20000-29999 - Executive Varnish: Executive Corporate Passenger Cars - Office Car Special (OCS)
30000-31999 - Hoppers: 165ton coal buckets purchased for fuel service. Now used in unit coal trains for powerplants
33000-34999 - Hoppers: Rebuilt 70ton hoppers for 100ton aggregate service
35000-36999 - Hoppers: Centerflow Covered hoppers: 3-bay
37000-38999 - Hoppers: Centerflow Covered hoppers: 4-bay
40000-40999 - Boxcars: 40-foot, heavy-service. (For products that normal “load-out” before “weighing-out”.)
42000-42999 - Boxcars: 50-foot general service fleet
44000-45999 - Boxcars: 53-foot plug-door general service
46000-46999 - Boxcars: 60-foot Cushion-Underframe general service
48000-49999 - Boxcars: Mixed-Classes of Mechanical Refrigerator Cars
50000-50999 - Tankcars: Antique 10,000g tanks. Fully HAZMAT certified & FRA crash-spec compliant rebuilds
51000-51999 - Tankcars: “Beer-Can”, HAZMAT Certified
52000-52999 - Tankcars: “Beer-Can” Food Service
53000-53999 - Tankcars: 42-foot Modern Tanks, TIH/PIH
54000-54999 - Tankcars: 42-foot Modern Tanks, General Service
55000-55999 - Tankcars: 42-foot, 36,000gal. Water-Service (forward-looking freight contracts for H2O-cracking plants)

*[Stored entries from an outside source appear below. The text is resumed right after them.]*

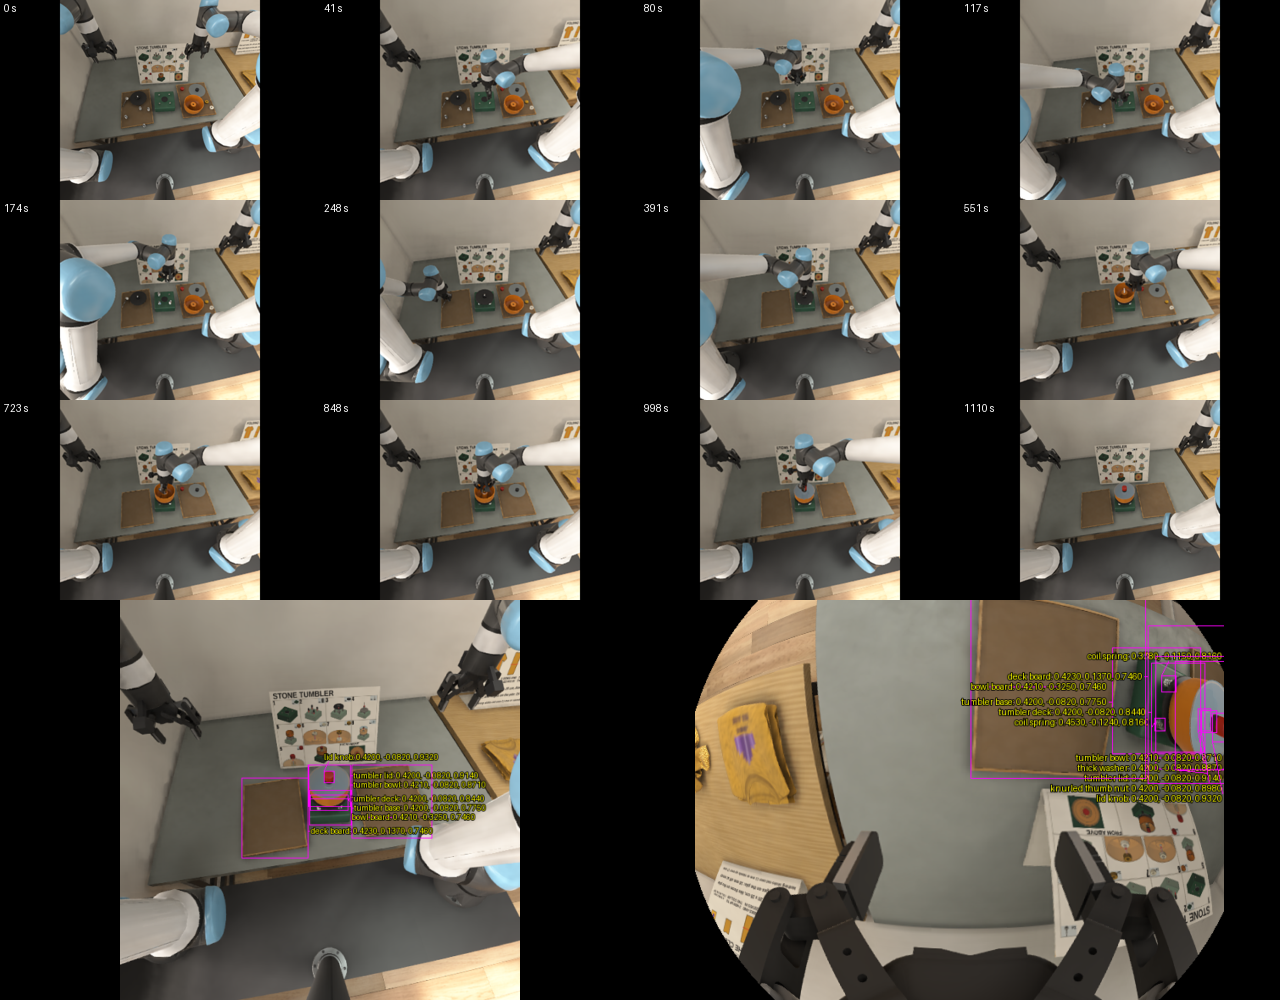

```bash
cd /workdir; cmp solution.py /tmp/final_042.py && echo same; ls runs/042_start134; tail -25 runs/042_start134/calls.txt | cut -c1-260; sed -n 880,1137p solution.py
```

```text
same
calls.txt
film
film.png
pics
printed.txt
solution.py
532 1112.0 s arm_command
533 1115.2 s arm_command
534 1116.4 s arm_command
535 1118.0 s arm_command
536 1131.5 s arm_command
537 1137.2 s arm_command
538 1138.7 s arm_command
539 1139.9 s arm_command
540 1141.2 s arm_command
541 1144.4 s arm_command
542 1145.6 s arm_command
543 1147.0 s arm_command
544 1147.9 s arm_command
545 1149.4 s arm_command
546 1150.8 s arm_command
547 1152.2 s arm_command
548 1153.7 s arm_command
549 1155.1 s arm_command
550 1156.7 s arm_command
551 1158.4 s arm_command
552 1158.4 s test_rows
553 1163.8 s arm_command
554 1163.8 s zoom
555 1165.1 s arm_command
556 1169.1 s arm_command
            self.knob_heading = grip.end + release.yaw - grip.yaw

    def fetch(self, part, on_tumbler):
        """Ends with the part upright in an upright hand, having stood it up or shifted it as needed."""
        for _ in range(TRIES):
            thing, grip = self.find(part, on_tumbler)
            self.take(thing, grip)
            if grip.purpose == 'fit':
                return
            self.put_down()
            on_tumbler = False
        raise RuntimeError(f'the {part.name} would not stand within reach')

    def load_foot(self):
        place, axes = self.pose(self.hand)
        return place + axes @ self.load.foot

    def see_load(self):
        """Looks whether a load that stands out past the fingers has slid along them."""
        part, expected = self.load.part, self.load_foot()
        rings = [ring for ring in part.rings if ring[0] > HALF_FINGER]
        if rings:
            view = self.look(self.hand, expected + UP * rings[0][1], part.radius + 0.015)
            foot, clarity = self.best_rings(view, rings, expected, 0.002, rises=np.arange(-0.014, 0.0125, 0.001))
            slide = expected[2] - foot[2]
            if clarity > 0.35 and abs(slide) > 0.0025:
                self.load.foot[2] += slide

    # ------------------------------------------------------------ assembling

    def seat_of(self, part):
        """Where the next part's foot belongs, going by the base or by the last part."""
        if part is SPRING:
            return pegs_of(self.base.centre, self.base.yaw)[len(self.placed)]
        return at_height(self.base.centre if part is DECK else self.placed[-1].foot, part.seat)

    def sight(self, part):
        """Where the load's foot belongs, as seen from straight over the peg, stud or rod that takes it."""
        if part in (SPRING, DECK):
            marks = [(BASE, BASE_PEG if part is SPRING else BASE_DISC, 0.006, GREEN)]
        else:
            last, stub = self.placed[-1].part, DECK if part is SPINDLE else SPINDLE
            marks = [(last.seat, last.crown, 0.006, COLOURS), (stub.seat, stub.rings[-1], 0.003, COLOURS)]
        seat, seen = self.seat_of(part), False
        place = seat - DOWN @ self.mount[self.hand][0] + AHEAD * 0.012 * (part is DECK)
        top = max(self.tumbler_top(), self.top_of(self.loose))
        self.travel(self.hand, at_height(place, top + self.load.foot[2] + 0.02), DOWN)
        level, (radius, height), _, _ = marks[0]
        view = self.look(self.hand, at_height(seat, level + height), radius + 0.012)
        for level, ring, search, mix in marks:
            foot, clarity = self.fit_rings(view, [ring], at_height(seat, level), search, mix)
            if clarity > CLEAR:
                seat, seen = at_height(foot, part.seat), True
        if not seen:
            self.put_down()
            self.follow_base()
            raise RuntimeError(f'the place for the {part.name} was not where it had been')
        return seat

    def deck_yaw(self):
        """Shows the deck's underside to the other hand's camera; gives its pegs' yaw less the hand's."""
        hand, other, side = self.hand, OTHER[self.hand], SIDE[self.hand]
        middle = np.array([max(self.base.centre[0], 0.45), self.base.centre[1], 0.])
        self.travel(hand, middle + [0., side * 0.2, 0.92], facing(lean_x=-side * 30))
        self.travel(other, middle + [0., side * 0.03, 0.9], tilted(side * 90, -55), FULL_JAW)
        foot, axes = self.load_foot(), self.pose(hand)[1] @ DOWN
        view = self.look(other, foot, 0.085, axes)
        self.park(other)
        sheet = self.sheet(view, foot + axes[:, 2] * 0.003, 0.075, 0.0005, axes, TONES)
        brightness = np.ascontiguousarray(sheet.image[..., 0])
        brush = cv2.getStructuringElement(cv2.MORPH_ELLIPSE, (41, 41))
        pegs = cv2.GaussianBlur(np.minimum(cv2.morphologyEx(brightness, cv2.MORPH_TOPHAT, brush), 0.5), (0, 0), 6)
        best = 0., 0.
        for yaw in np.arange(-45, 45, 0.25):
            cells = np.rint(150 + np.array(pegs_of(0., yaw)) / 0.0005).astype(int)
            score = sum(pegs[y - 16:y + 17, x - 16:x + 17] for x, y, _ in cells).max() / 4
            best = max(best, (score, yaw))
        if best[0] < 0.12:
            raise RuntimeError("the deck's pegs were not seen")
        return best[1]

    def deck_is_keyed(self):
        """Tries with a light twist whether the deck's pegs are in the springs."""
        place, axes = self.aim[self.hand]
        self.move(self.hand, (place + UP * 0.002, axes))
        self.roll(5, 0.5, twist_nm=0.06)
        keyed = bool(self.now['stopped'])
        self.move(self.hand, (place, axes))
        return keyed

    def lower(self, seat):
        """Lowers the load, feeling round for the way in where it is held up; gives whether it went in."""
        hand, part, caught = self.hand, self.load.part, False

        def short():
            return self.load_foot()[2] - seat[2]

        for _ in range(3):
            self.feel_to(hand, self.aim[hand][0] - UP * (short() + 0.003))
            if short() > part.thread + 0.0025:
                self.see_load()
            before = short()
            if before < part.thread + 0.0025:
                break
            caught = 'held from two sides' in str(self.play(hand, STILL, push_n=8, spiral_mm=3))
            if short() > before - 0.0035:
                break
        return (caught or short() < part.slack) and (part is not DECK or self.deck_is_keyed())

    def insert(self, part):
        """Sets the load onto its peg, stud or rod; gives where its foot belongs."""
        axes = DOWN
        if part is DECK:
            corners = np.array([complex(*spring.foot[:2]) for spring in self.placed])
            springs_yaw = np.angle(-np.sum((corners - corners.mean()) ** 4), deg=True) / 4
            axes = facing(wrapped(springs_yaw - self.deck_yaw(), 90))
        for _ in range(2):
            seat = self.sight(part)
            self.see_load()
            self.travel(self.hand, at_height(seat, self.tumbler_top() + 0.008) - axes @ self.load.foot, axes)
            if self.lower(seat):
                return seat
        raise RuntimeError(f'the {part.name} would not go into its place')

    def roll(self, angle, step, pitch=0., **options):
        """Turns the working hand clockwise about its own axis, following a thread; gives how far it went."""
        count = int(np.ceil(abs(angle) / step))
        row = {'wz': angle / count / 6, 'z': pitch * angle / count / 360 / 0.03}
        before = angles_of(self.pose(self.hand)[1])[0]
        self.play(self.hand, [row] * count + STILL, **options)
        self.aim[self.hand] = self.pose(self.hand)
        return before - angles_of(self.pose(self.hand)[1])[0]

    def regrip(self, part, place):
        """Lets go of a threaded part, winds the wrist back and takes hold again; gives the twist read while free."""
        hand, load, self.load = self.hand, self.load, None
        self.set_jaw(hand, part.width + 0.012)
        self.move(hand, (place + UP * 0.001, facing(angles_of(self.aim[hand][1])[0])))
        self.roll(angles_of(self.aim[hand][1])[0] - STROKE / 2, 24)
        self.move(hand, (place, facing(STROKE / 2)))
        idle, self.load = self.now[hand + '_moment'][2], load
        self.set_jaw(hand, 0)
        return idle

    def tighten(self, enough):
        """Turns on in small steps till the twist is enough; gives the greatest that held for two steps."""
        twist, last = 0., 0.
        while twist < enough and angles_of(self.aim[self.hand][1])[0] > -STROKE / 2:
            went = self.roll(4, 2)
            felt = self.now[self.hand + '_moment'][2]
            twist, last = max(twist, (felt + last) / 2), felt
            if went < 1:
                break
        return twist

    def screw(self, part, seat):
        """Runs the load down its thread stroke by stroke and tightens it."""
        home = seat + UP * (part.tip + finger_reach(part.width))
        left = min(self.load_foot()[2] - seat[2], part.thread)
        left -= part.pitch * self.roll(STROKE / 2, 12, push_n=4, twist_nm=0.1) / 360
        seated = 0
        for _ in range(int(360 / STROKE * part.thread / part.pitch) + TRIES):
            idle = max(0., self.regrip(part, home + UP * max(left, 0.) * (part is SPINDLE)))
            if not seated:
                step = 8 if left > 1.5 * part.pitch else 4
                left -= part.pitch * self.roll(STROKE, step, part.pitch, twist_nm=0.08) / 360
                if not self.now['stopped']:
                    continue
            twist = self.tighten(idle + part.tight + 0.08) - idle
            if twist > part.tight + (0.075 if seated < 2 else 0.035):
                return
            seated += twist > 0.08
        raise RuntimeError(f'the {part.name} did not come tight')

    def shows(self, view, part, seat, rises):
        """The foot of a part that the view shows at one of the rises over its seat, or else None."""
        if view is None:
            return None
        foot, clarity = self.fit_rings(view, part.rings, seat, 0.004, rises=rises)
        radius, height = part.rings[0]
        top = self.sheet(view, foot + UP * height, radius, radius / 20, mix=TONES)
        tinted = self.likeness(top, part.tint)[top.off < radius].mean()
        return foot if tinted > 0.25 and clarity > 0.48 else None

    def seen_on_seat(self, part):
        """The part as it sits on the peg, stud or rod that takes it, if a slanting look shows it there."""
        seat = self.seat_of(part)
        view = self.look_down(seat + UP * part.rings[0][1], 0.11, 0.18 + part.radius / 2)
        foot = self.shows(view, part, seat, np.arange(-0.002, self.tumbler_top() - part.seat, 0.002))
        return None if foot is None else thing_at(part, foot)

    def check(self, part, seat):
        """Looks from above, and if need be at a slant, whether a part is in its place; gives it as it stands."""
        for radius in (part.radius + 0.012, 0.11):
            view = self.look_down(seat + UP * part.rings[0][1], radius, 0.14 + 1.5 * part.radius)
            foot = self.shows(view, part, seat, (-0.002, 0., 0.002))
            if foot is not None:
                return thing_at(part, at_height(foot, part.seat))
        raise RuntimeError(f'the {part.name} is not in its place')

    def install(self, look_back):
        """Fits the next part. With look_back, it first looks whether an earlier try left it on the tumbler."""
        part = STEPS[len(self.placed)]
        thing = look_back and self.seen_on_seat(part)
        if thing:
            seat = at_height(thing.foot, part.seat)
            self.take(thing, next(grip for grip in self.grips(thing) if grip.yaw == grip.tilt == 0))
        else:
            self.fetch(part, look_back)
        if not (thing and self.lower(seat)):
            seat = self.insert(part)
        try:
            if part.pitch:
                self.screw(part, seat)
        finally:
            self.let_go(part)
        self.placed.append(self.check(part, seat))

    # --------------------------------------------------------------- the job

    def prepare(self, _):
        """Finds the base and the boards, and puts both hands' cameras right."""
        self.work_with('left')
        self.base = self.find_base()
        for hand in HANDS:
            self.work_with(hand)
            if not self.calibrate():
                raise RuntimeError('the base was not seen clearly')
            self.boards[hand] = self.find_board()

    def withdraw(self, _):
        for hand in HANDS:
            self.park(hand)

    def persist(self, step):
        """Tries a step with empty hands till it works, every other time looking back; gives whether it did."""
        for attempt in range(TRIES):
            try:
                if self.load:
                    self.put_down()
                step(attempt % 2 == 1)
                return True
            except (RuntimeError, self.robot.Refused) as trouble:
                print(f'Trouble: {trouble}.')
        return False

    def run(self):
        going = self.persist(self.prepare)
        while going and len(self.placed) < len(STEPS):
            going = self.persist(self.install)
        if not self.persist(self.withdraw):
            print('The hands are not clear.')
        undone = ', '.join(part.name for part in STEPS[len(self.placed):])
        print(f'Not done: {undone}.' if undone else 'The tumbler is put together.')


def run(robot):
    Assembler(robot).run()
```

56000-56999 - Tankcars: 50-foot Non-pressurized
57000-57999 - Tankcars: 50-foot Ethanol Unit trains
59000-59999 - Tankcars: Liquefied Petroleum Gas (LPG) tank cars
60000-69999 - UNUSED
70000-79999 - Flat cars: Flats & Bulkhead fleet - Various classes in number range
80000-89999 - Intermodal: Flat, double-stack wells, general service articulated spines & RoadRailers
90000-99999 - Non-Revenue: Snow plows, jets & blowers, cranes, MoW equipment: tie-inserters, tampers, ballast regulators, etc

Initials used by the Freedom Central Corporation (FCCorp.US):
ARA - Arcade & Attica Railroad - The railroad portions of the excursion services. Used on select cars shipped nationally for advertising
ARAX - A&A Steam Excursion Services - SES operates the fleet of heritage steam engines as well as the “Core” tourist operations.
BEA - Buffalo & East Aurora - Commuter Operations between Buffalo & Olean using gas-turbine-electric rebuild RDCs
EBT - East Broad Top - You know what this is!
FCR - Freedom Central - Mainline Freight Operations
GAP - Gallitzin, Allegheny & Portage - Steam excursion Services in Conjunction with Railroaders’ Memorial Museum
MIDH - Middletown & Hershey - Terminal Switching Services
MSV - Morrisville Road - Terminal Switching Services
RWR - Roanoke Western Railway - Coal Feeder branch

  • I THINK I thought of everything to share. EcoSlug™, GoldSpike™ & MUv2™ are several technologies I’ve developed for my road since it operates in 2032. EcoSlug™ uses computer control to throttle up ONE primemover at a time, using it to produce power for all units in a consist, and bringing additional engines online as needed.